Researchers got the same results when they repeated the experiment in reverse, asking another set of participants to tap when a W appeared.

Analyzing the data, Sulloway said liberals were 4.9 times as likely as conservatives to show activity in the brain circuits that deal with conflicts, and 2.2 times as likely to score in the top half of the distribution for accuracy.

Sulloway said the results could explain why President Bush demonstrated a single-minded commitment to the Iraq war and why some people perceived Sen. John F. Kerry, the liberal Massachusetts Democrat who opposed Bush in the 2004 presidential race, as a "flip-flopper" for changing his mind about the conflict.

Based on the results, he said, liberals could be expected to more readily accept new social, scientific or religious ideas.

(no subject)

Date: 2007-09-12 01:24 pm (UTC)
snippy: Lego me holding book (Default)
From: [personal profile] snippy
I think Sulloway's conclusions are not based on the data. This was one study with a small number of participants, all of whom were college students.

I also think it's fascinating that the more we learn about the brain, the less support there is for the concept of free will as a function of conscious decision-making.

(no subject)

Date: 2007-09-12 03:02 pm (UTC)
From: [identity profile] wild-irises.livejournal.com
Oh, man, does this sound like junk science. The article isn't yet available for free, and I'm not prepared to spend $30 to find out if they had 16 subjects or not. But even if they had 200 (and I'll bet an ice cream cone that they didn't), I don't think it proves very much.

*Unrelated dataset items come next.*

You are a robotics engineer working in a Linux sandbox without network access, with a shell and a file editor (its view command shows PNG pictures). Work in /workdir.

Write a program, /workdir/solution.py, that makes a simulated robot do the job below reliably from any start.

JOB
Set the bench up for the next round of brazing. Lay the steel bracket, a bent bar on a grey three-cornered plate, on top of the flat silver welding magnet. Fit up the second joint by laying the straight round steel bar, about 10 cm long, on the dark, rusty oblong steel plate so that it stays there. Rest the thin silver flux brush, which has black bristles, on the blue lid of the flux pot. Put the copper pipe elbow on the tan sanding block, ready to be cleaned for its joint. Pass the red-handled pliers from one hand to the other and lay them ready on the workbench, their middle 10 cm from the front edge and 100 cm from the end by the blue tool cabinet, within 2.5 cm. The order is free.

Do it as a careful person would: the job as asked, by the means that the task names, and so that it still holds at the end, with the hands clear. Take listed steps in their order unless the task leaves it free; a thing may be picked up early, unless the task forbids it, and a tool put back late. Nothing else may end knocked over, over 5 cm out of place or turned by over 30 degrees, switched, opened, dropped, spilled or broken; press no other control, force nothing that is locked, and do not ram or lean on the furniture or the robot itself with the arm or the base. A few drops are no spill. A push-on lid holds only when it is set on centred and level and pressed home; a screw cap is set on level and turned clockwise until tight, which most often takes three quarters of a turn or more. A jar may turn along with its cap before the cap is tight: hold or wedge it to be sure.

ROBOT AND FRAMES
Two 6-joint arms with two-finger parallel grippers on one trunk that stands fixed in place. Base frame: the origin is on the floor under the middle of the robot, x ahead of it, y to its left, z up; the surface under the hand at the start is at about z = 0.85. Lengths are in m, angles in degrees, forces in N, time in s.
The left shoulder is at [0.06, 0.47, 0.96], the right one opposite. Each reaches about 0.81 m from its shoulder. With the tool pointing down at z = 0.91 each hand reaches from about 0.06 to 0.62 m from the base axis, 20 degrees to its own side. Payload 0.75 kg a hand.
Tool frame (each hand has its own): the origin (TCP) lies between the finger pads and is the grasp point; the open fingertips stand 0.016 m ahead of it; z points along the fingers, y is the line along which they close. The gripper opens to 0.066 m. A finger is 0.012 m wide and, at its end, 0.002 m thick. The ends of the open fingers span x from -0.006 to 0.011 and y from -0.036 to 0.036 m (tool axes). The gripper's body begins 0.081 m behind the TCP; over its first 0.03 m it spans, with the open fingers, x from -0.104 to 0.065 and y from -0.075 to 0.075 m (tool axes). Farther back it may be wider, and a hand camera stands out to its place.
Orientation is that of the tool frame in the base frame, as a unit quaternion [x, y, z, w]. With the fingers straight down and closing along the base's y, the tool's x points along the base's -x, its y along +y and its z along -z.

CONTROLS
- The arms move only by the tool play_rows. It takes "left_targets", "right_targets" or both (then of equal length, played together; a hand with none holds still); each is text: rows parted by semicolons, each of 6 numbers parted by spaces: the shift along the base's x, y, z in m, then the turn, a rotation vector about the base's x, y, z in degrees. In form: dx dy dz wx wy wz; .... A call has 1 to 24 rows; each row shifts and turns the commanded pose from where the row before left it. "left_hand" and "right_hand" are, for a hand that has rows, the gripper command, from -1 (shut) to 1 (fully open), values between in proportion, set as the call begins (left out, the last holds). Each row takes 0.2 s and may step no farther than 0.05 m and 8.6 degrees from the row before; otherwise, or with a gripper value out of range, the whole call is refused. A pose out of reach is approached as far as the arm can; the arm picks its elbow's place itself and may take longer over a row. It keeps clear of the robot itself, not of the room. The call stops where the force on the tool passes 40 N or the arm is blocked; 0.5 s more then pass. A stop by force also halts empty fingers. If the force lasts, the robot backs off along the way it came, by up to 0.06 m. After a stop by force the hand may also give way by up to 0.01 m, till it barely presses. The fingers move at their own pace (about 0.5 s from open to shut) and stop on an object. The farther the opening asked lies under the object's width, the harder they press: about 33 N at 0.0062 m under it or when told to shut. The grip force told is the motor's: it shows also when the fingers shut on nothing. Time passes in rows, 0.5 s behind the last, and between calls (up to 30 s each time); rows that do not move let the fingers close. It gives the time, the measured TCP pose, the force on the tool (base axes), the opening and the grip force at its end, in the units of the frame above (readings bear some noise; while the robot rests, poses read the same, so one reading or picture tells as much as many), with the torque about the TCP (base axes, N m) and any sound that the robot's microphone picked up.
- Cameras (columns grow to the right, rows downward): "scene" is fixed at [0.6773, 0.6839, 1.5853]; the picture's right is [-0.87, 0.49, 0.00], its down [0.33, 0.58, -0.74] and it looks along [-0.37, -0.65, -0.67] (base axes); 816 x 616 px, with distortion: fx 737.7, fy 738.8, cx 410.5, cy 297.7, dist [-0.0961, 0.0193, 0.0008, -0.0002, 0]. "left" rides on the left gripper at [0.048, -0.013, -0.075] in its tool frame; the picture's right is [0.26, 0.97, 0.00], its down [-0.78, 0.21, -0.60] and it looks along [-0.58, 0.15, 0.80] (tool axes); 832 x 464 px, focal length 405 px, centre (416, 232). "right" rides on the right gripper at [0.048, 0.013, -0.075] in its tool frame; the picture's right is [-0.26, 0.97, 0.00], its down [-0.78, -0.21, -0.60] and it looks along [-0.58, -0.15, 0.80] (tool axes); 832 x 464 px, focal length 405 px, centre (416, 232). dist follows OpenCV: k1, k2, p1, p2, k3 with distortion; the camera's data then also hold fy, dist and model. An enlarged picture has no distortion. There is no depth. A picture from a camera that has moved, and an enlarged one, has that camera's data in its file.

Neuroscience in these times desperately wants to make everything neurochemical. If this kind of thing were correct, why would people change sides, as they frequently do?

(no subject)

Date: 2007-09-12 03:02 pm (UTC)
From: [identity profile] wild-irises.livejournal.com
Oh, and I don't believe that "liberal" vs. "conservative" is binary in the first place.

(no subject)

Date: 2007-09-12 03:29 pm (UTC)
From: [identity profile] parsimonia.livejournal.com
I think I've done that kind of reaction test before and I'm terrible at them, but I'm very left wing...it's an interesting study, but I'm always skeptical of things that say we're hardwired to think/be the way we are...

(no subject)

Date: 2007-09-12 03:43 pm (UTC)
From: [identity profile] avengangle.livejournal.com
Um, what about people who are politically liberal but personally conservative? (Er, like John Kerry.) I know the study was primarily interested in political orientation, but if it affects 'everyday decisions', how do those people fit in? Also, people who are politically conservative but personally liberal. (George W. Bush in the 70s?) There are more variables than just those two.

(Quite obviously, I fall on the left end of the spectrum. But I'm a bit personally conservative, in that monogamous, natural-colored-hair, ok-with-suits-to-work sort of way.)

(no subject)

Date: 2007-09-12 06:18 pm (UTC)
From: [identity profile] mamculuna.livejournal.com
Very intersting. My husband's book, The Anti-Authoritarian Personality looked at a slight more complicated view of that--he found that the extremes of both liberal and conservative were much more rigid in their thinking than the more moderate.

(no subject)

Date: 2007-09-15 01:41 am (UTC)
From: [identity profile] volkhvoi.livejournal.com
This looks to be an awful lot of baggage to be carried on the results of a very narrow experiment.